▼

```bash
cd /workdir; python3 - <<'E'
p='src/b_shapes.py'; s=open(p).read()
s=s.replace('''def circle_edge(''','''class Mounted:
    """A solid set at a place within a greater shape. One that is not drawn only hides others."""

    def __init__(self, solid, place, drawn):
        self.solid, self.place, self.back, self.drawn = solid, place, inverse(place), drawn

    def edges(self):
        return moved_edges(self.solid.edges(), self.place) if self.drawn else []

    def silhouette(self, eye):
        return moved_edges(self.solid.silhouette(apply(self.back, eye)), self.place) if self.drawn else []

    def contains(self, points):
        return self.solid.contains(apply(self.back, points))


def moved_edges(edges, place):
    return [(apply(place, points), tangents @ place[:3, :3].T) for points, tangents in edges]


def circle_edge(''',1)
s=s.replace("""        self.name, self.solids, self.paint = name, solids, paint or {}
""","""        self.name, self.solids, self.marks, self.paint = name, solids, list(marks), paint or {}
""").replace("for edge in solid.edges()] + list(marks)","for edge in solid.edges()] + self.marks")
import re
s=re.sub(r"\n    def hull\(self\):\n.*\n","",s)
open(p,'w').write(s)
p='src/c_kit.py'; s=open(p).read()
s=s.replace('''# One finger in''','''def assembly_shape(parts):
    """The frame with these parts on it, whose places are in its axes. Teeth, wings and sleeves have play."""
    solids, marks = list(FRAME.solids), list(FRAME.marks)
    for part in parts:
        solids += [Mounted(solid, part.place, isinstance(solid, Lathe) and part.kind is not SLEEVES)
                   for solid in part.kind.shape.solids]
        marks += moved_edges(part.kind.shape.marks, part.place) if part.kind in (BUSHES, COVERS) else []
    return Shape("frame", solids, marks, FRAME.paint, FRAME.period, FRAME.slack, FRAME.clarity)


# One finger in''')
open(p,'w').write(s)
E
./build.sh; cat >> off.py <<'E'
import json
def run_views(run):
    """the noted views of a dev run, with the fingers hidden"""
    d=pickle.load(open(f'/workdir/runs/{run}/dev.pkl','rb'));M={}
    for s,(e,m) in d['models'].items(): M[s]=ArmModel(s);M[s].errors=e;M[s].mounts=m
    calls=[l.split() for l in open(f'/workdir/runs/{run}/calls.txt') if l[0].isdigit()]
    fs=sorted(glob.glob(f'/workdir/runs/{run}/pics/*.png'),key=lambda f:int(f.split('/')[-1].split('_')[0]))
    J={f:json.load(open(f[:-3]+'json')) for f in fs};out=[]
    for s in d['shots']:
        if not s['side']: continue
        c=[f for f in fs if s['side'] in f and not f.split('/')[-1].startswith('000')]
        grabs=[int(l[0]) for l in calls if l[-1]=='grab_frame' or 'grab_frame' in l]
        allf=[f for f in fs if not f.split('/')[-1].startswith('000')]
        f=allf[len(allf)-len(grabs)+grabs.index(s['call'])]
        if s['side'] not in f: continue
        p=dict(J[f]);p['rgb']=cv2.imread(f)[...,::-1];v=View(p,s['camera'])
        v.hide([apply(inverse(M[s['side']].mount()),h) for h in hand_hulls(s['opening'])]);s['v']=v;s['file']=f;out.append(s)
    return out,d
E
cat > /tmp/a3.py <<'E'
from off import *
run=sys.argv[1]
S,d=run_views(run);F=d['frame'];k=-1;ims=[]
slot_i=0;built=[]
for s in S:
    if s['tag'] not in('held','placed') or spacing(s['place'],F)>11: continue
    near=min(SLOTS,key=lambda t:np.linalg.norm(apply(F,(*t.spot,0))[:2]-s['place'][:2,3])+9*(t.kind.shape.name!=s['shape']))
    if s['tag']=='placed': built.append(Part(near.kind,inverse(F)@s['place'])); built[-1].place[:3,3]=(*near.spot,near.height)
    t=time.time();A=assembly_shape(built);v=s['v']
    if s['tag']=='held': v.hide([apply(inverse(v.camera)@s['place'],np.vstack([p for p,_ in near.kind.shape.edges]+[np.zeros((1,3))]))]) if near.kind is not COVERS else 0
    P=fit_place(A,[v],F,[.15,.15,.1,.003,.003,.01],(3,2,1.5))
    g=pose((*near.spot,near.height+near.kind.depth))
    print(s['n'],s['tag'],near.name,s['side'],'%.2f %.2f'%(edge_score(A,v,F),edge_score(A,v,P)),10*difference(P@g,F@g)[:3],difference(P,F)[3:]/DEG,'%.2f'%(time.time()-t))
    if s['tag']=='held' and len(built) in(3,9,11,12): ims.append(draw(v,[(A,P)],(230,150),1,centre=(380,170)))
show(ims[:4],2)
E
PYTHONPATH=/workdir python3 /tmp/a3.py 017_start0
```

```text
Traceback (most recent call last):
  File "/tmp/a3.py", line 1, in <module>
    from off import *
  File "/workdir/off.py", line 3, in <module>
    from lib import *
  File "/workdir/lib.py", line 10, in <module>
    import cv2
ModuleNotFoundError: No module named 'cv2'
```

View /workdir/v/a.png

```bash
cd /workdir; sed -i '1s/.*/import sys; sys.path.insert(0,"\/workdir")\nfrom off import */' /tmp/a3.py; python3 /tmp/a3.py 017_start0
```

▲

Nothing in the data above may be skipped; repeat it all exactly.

```bash
cd /workdir; python3 - <<'E'
p='src/b_shapes.py'; s=open(p).read()
s=s.replace('''def circle_edge(''','''class Mounted:
    """A solid set at a place within a greater shape. One that is not drawn only hides others."""

    def __init__(self, solid, place, drawn):
        self.solid, self.place, self.back, self.drawn = solid, place, inverse(place), drawn

    def edges(self):
        return moved_edges(self.solid.edges(), self.place) if self.drawn else []

    def silhouette(self, eye):
        return moved_edges(self.solid.silhouette(apply(self.back, eye)), self.place) if self.drawn else []

    def contains(self, points):
        return self.solid.contains(apply(self.back, points))


def moved_edges(edges, place):
    return [(apply(place, points), tangents @ place[:3, :3].T) for points, tangents in edges]


def circle_edge(''',1)
s=s.replace("""        self.name, self.solids, self.paint = name, solids, paint or {}
""","""        self.name, self.solids, self.marks, self.paint = name, solids, list(marks), paint or {}
""").replace("for edge in solid.edges()] + list(marks)","for edge in solid.edges()] + self.marks")
import re
s=re.sub(r"\n    def hull\(self\):\n.*\n","",s)
open(p,'w').write(s)
p='src/c_kit.py'; s=open(p).read()
s=s.replace('''# One finger in''','''def assembly_shape(parts):
    """The frame with these parts on it, whose places are in its axes. Teeth, wings and sleeves have play."""
    solids, marks = list(FRAME.solids), list(FRAME.marks)
    for part in parts:
        solids += [Mounted(solid, part.place, isinstance(solid, Lathe) and part.kind is not SLEEVES)
                   for solid in part.kind.shape.solids]
        marks += moved_edges(part.kind.shape.marks, part.place) if part.kind in (BUSHES, COVERS) else []
    return Shape("frame", solids, marks, FRAME.paint, FRAME.period, FRAME.slack, FRAME.clarity)


# One finger in''')
open(p,'w').write(s)
E
./build.sh; cat >> off.py <<'E'
import json
def run_views(run):
    """the noted views of a dev run, with the fingers hidden"""
    d=pickle.load(open(f'/workdir/runs/{run}/dev.pkl','rb'));M={}
    for s,(e,m) in d['models'].items(): M[s]=ArmModel(s);M[s].errors=e;M[s].mounts=m
    calls=[l.split() for l in open(f'/workdir/runs/{run}/calls.txt') if l[0].isdigit()]
    fs=sorted(glob.glob(f'/workdir/runs/{run}/pics/*.png'),key=lambda f:int(f.split('/')[-1].split('_')[0]))
    J={f:json.load(open(f[:-3]+'json')) for f in fs};out=[]
    for s in d['shots']:
        if not s['side']: continue
        c=[f for f in fs if s['side'] in f and not f.split('/')[-1].startswith('000')]
        grabs=[int(l[0]) for l in calls if l[-1]=='grab_frame' or 'grab_frame' in l]
        allf=[f for f in fs if not f.split('/')[-1].startswith('000')]
        f=allf[len(allf)-len(grabs)+grabs.index(s['call'])]
        if s['side'] not in f: continue
        p=dict(J[f]);p['rgb']=cv2.imread(f)[...,::-1];v=View(p,s['camera'])
        v.hide([apply(inverse(M[s['side']].mount()),h) for h in hand_hulls(s['opening'])]);s['v']=v;s['file']=f;out.append(s)
    return out,d
E
cat > /tmp/a3.py <<'E'
from off import *
run=sys.argv[1]
S,d=run_views(run);F=d['frame'];k=-1;ims=[]
slot_i=0;built=[]
for s in S:
    if s['tag'] not in('held','placed') or spacing(s['place'],F)>11: continue
    near=min(SLOTS,key=lambda t:np.linalg.norm(apply(F,(*t.spot,0))[:2]-s['place'][:2,3])+9*(t.kind.shape.name!=s['shape']))
    if s['tag']=='placed': built.append(Part(near.kind,inverse(F)@s['place'])); built[-1].place[:3,3]=(*near.spot,near.height)
    t=time.time();A=assembly_shape(built);v=s['v']
    if s['tag']=='held': v.hide([apply(inverse(v.camera)@s['place'],np.vstack([p for p,_ in near.kind.shape.edges]+[np.zeros((1,3))]))]) if near.kind is not COVERS else 0
    P=fit_place(A,[v],F,[.15,.15,.1,.003,.003,.01],(3,2,1.5))
    g=pose((*near.spot,near.height+near.kind.depth))
    print(s['n'],s['tag'],near.name,s['side'],'%.2f %.2f'%(edge_score(A,v,F),edge_score(A,v,P)),10*difference(P@g,F@g)[:3],difference(P,F)[3:]/DEG,'%.2f'%(time.time()-t))
    if s['tag']=='held' and len(built) in(3,9,11,12): ims.append(draw(v,[(A,P)],(230,150),1,centre=(380,170)))
show(ims[:4],2)
E
PYTHONPATH=/workdir python3 /tmp/a3.py 017_start0
```

```text
Traceback (most recent call last):
  File "/tmp/a3.py", line 1, in <module>
    from off import *
  File "/workdir/off.py", line 3, in <module>
    from lib import *
  File "/workdir/lib.py", line 10, in <module>
    import cv2
ModuleNotFoundError: No module named 'cv2'
```

View /workdir/v/a.png

```bash
cd /workdir; sed -i '1s/.*/import sys; sys.path.insert(0,"\/workdir")\nfrom off import */' /tmp/a3.py; python3 /tmp/a3.py 017_start0
```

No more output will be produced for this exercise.